女性活躍が叫ばれているいま、女性の華々しい活躍ぶりを紹介することは、たいへんけっこうだが、組織の下支えともなっている女性の区切る力というものに、もう少し焦点を当ててもいいような気がする。
実際、そんな女性特有の力があるから、組織は回っている。

 

ところがである!
この女性の特有の能力が発揮できない状態になったとき、女性は男性よりも混乱し、男性よりもはるかに疲れ、はるかに悩んでしまう。
私は、女性の営業職の悩みの原点はここにあるのではないかと思っている。
それは、こんなことを急に言われるときだ。
「夕方からミーティングやるぞ」
「みんな、明日までに報告書作っておいてくれ」
「〇○商事に暫く行っていないな。今日、アポとってくれないか。

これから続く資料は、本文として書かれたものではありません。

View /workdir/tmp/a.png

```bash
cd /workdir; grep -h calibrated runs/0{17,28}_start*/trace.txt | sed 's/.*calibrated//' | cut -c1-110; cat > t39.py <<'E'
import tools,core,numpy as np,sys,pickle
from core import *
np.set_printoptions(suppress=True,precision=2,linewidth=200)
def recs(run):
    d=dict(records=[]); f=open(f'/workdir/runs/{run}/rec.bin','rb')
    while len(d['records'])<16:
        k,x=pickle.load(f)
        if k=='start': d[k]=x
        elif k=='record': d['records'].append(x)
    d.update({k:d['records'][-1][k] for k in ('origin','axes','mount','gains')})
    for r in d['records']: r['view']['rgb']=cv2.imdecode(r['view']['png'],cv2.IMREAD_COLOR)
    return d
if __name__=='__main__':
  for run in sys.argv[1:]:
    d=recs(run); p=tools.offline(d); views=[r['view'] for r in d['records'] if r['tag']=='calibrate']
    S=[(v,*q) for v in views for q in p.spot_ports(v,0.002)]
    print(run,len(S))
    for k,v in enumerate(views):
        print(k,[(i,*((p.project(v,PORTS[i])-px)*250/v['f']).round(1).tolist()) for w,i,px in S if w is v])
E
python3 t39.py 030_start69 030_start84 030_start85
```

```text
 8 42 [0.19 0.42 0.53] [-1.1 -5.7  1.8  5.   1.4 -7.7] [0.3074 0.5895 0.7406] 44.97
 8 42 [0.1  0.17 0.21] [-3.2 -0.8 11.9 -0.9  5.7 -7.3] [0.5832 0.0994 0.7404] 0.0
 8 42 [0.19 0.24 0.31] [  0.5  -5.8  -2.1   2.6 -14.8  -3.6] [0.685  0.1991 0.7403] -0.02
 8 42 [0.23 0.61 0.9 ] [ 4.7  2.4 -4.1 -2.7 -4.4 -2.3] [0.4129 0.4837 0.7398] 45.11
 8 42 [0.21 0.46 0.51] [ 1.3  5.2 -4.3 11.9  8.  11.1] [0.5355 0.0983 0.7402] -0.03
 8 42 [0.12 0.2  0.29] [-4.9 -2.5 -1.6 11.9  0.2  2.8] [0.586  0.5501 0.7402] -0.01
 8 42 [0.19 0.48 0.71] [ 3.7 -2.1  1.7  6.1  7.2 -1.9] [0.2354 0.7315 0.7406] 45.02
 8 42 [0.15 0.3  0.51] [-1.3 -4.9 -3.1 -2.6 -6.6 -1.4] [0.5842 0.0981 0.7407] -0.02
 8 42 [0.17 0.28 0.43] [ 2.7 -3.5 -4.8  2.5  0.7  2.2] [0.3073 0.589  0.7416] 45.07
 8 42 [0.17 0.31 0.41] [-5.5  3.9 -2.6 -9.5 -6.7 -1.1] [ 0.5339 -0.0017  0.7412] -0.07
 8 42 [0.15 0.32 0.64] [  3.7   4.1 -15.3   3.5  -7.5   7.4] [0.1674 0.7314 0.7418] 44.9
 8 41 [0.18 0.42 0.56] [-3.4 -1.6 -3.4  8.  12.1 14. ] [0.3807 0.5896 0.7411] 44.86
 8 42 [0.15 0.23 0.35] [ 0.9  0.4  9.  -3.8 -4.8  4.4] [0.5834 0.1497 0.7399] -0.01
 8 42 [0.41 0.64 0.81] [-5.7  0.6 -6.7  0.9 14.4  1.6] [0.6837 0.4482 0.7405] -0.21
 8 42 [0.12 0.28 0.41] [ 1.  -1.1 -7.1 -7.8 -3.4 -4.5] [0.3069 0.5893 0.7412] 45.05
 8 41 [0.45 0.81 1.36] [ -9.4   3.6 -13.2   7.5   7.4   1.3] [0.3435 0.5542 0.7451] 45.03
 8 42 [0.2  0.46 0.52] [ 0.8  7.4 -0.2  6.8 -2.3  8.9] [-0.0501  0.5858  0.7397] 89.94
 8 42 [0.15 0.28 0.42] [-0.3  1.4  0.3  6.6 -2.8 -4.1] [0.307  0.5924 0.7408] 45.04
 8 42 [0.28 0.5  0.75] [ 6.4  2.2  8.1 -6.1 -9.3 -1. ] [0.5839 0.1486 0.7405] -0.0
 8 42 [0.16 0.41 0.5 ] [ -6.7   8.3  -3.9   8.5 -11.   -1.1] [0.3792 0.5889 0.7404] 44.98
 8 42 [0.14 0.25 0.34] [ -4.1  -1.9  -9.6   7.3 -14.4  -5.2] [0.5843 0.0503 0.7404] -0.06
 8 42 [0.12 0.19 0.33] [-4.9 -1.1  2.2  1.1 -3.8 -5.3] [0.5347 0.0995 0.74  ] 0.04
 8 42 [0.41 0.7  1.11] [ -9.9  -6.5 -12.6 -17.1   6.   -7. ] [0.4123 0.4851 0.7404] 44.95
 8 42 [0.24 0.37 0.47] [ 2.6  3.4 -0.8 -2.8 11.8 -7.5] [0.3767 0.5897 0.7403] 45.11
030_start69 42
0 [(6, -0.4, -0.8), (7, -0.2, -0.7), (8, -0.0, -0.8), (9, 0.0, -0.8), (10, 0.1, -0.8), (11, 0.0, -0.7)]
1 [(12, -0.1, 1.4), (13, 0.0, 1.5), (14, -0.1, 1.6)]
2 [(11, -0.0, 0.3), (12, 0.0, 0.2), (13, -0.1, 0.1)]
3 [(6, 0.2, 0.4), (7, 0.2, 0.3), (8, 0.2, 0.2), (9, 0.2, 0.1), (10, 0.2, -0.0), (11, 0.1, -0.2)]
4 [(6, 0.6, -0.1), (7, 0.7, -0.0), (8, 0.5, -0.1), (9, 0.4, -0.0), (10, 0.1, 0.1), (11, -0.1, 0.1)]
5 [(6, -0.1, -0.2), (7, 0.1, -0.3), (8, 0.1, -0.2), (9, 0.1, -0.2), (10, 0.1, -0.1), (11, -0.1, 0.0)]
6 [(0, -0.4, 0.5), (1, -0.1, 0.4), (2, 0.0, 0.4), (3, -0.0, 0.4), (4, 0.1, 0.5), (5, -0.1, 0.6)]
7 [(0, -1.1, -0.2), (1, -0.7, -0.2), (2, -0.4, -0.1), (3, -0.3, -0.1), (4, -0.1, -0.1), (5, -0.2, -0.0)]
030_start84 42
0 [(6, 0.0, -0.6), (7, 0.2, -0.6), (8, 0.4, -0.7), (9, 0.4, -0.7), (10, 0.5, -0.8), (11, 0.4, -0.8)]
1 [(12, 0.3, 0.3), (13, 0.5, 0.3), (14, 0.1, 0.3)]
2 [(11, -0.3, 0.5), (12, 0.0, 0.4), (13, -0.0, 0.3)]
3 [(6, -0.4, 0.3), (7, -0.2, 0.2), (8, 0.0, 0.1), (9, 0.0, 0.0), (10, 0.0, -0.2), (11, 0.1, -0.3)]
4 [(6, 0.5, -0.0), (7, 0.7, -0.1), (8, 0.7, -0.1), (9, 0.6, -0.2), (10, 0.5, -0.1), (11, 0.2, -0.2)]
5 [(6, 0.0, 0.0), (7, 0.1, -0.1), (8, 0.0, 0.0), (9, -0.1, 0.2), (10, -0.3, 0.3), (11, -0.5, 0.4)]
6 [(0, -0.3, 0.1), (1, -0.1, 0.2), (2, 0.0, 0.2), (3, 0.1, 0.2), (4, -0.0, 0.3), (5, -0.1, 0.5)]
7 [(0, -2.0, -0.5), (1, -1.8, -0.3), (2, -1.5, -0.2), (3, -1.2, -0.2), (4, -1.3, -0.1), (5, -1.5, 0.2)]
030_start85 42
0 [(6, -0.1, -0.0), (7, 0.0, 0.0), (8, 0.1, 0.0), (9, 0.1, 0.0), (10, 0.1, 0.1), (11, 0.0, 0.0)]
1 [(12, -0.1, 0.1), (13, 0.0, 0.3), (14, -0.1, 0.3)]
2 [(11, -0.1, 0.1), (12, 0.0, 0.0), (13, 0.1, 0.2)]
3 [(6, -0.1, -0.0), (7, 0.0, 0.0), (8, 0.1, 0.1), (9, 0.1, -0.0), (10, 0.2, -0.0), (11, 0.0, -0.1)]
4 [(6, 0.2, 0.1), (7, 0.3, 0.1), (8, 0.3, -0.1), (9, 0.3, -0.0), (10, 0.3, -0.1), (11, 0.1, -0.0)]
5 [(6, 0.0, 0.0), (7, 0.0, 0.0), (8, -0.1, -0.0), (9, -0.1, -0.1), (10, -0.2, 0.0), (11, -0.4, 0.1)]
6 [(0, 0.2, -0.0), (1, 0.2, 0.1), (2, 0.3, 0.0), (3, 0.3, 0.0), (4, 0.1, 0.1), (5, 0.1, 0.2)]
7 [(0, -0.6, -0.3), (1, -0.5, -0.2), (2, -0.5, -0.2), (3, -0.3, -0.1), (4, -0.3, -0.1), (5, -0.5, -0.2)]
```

一緒に行こう」
「たまには、みんなで今日、飲みに行くか」………

 

このような突発的なことや、多くのメニューが重なったときにもろくなり、頭がパニくってしまうのである。
自分のペースが乱されたとき、もろくなってしまうのである。
だが、実際の営業の現場では、毎日のように、このようなことが言われたり、行われたりしている。
もちろん、そんなことは、言う方が悪いに決まっている。
だが、組織の一員である以上、ある程度合わせなくてはならない。だから、悩んでしまい、女性特有のパワーが発揮できないのだ。

 

営業の成果に男性も女性もない。だが、女性がパワーを発揮しやすい環境を考え、作るということも、組織のために絶対に必要なことだ。
そして、女性自身も、自分が力を発揮しやすい環境を作ることも重要だと思う。
拙著『企業で働く 営業女子が輝く35のヒント』では、「仕事メーカー」をスケジューラーでブロックする、社内での仕事をきまり悪く思わない、相性のいい人をバートナーに選ぶ、など自分の働きやすい環境づくりの方法を紹介した。
営業女子は、営業自体も重要だが、自分の働きやすい環境を自ら作るということも、それと同じように重要なのだ。